La notion de collaboration n’est pas une spécificité de l’art contemporain : la réalisation des polyptyques des XIVème et XVème siècles , des grands cycles décoratifs de la Renaissance ou d’œuvres qui répondaient à des commandes provenant de toute l’Europe comme celles confiées à Pierre-Paul Rubens à l’époque Baroque, a nécessité la collaboration d’une équipe parfois considérable d’artistes et d’artisans réunis autour du génie concepteur.
Collaboration, co-création ou productions collectives :
Dans les pratiques collaboratives, le nom du maître, du leader est mis en avant. Les assistants, collaborateurs sont peu ou pas cités du tout.

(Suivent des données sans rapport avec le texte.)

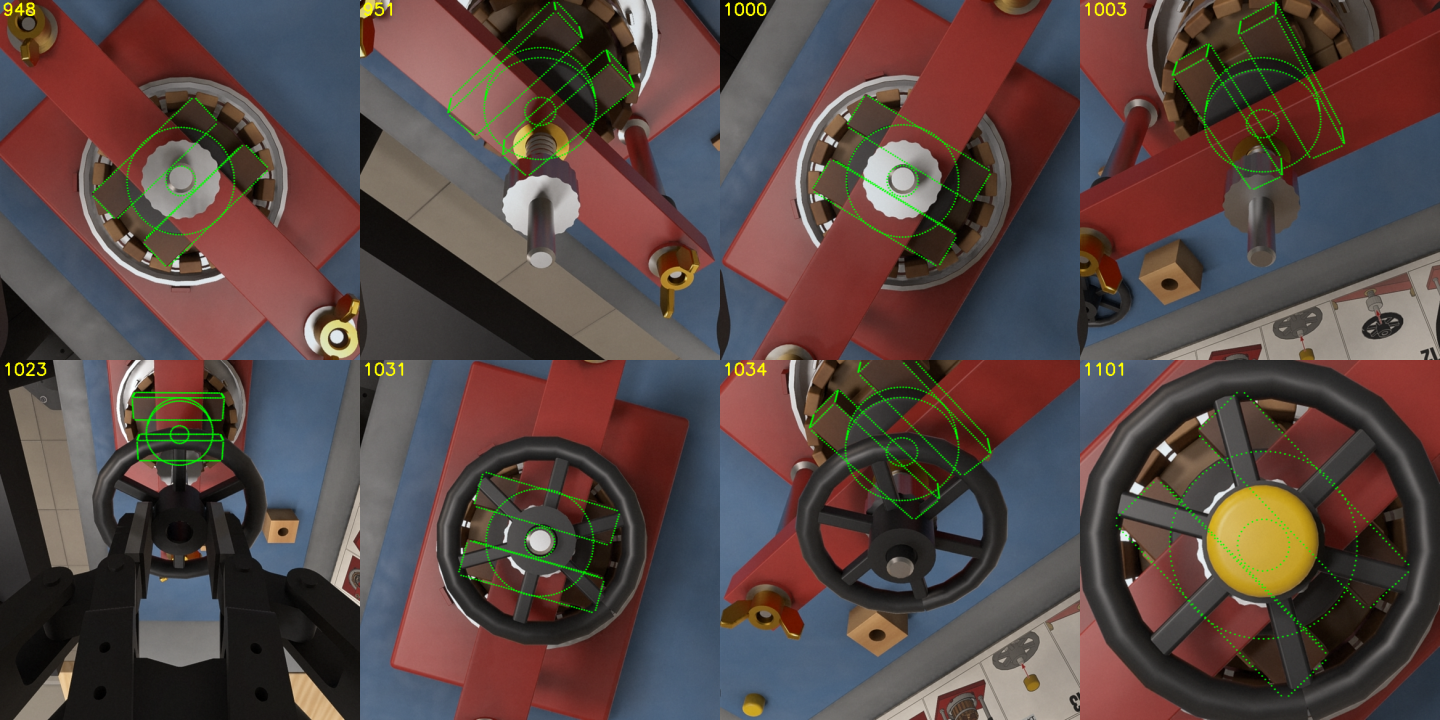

Qui connait un nom de collaborateur d’Andy Warhol, Sol LeWitt, Jeff Koons, Takashi Murakami, … ?
Dans les co-créations, comme celles de Pablo Picasso-Georges Braque, Niki de Saint Phalle et Jean Tinguely, la pratique de chacun est reconnue et parfois même reconnaissable !
Dans les pratiques collectives, chacun met son ego de côté, pour agir au nom d’un groupe, mouvement, collectif. Dans le groupe BMPT, les initiales sont là pour suppléer les noms identifiant des personnes (Daniel Buren, Olivier Mosset, Michel Parmentier et Niele Toroni), des personnalités. La Coopérative des Malassis regroupait 6 peintres, dont Henri Cueco, mais qui sont les autres ?
Ouvrage Canope : Collaboration et co-création entre artistes. Des années 1960 à nos jours
Dès le XVème siècle
Les pratiques collectives d’artistes émanent très tôt des grands ateliers de productions artistiques pour répondre à l’afflux de commandes. Les grands maîtres européens, tel Pierre-Paul Rubens ou Albrecht Dürer, s’entourent déjà de spécialistes de la nature morte, de la peinture animalière, des sujets militaires, collaborateurs plus ou moins connus, pour entretenir de véritables entreprises au service des commanditaires religieux ou civils.

Dans l’atelier d’Auguste Rodin
Auguste Rodin, le plus grand sculpteur du XIXème siècle, employait près d’une cinquantaine de personnes pour répondre aux commandes. Cette communauté artistique aux dimensions d’une petite entreprise se composait d’assistants et d’ouvriers, mouleurs, modeleurs, metteurs au point, marbriers à façon, estampeurs, praticiens, ornemanistes, agrandisseurs ou hommes à tout faire.
Rodin distribuait les tâches et tous s’affairaient sous l’œil vigilant du maître. II les payait à l’heure, à la journée, à la semaine ou au mois. À ces hommes s’ajoutaient le va-et-vient de nombreux sous-traitants – fondeurs, patineurs, ciseleurs ou transporteurs – et le balai incessant des livraisons de terre à modeler ou de blocs à tailler, des œuvres en partance, des pièces achevées prêtes à être livrées… Mais l’atelier ouvrier, parfois industrieux, lieu d’engrangement, de stockage et d’enchevêtrement des œuvres d’hier et de celles de demain, demeurait avant tout le lieu initial d’apprentissage du métier et de la transmission espérée.
Ainsi Rodin, mi-artiste, mi-entrepreneur, s’entoura de collaborateurs, attirant parmi ses assistants quelques jeunes talents (Camille Claudel, Constantin Brancusi, Antoine Bourdelle, …) auxquels il confiait l’exécution de divers travaux, de morceaux, de pieds, de mains… déléguant aussi très tôt la pratique de ses marbres à des metteurs au point pour le dégrossissage du bloc, puis à des praticiens. Ce fonctionnement de l’atelier, très répandu au XIXème siècle, lui permettait de se dispenser des dures besognes et de se consacrer pleinement à la conception et à l’élaboration de ses œuvres.